MORE than one Dorset hospital patient a month has been the victim of a ‘never event’ – a mistake so serious it should never happen – in the last year.

In the most recent incident, a person being cared for by Royal Bournemouth & Christchurch Hospital trust requiring oxygen was given the wrong type of air.

The trust is responsible for more than half of the 14 never events reported by NHS organisations in the county since the start of the 2017/18 financial year.

Never events are defined as serious incidents that are “entirely preventable” because sufficient national protections are in place and require investigation.

They can include mistakes such as surgical instruments being left inside a person following an operation and surgery being carried out on the wrong limb.

Eight of the incidents affected patients being cared for by the Royal Bournemouth & Christchurch Hospital trust with four reported by Poole Hospital and one each recorded by Dorset HealthCare and Dorset County Hospital trusts.

The figures have been published ahead of the board meeting of Dorset Clinical Commissioning Group next week.

The medical directors at Poole and Royal Bournemouth & Christchurch hospital trusts both said they encourage staff to report incidents to ensure mistakes are not repeated.

Alyson O’Donnell, medical director at the Royal Bournemouth and Christchurch Hospitals trust, said: “We take all incidents very seriously and actively encourage our staff to report them to ensure we are continually learning and improving care for our patients.

“While it is disappointing to have had a number of never events reported in the last year, the majority of these have had no or a low impact on patients.

“Extensive reviews have been undertaken to investigate each event and changes to processes have been made where necessary.

“We are proud of the open reporting culture we have here and share the incidents with our staff so they can ensure the same risks don’t exist for them.

“We have also volunteered to be part of a national review of never events and have invited a number of external individuals and organisations to review the incidents, our culture and how our services run.”

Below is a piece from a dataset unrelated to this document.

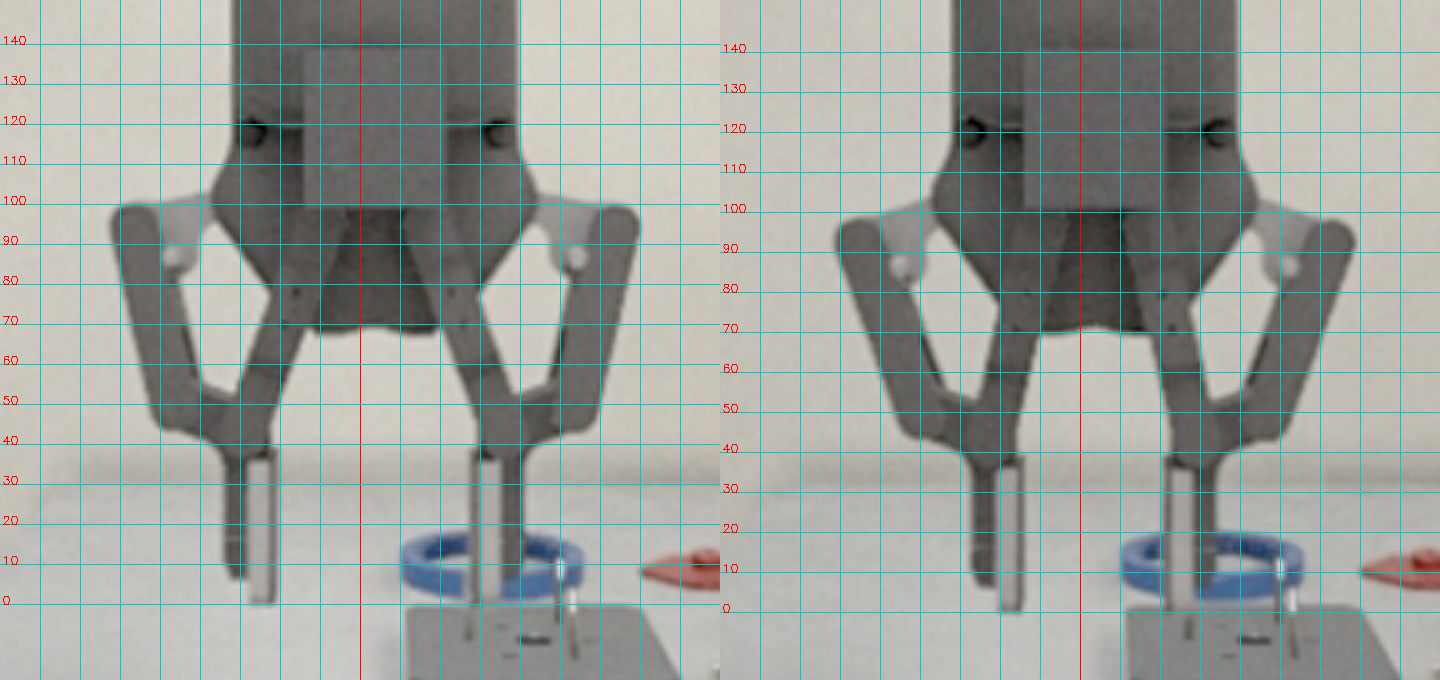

Dr Angus Wood, Poole Hospital NHS Foundation Trust medical director, said: “We care for hundreds of thousands of patients every year and we usually get it right, which is why it is so disappointing when we find we have made a mistake.

"In those circumstances, it's essential that we're open and honest about them and, importantly, use them as learning opportunities that will help us to improve our services and make them safer.

"The trust, therefore, proactively encourages all staff to be open and to report incidents, and has a 'no blame' policy so that learning can take place to prevent recurrence."

Investigation of never events is carried out by trained members of staff who produce action plans on what needs to be done to avoid mistakes being repeated.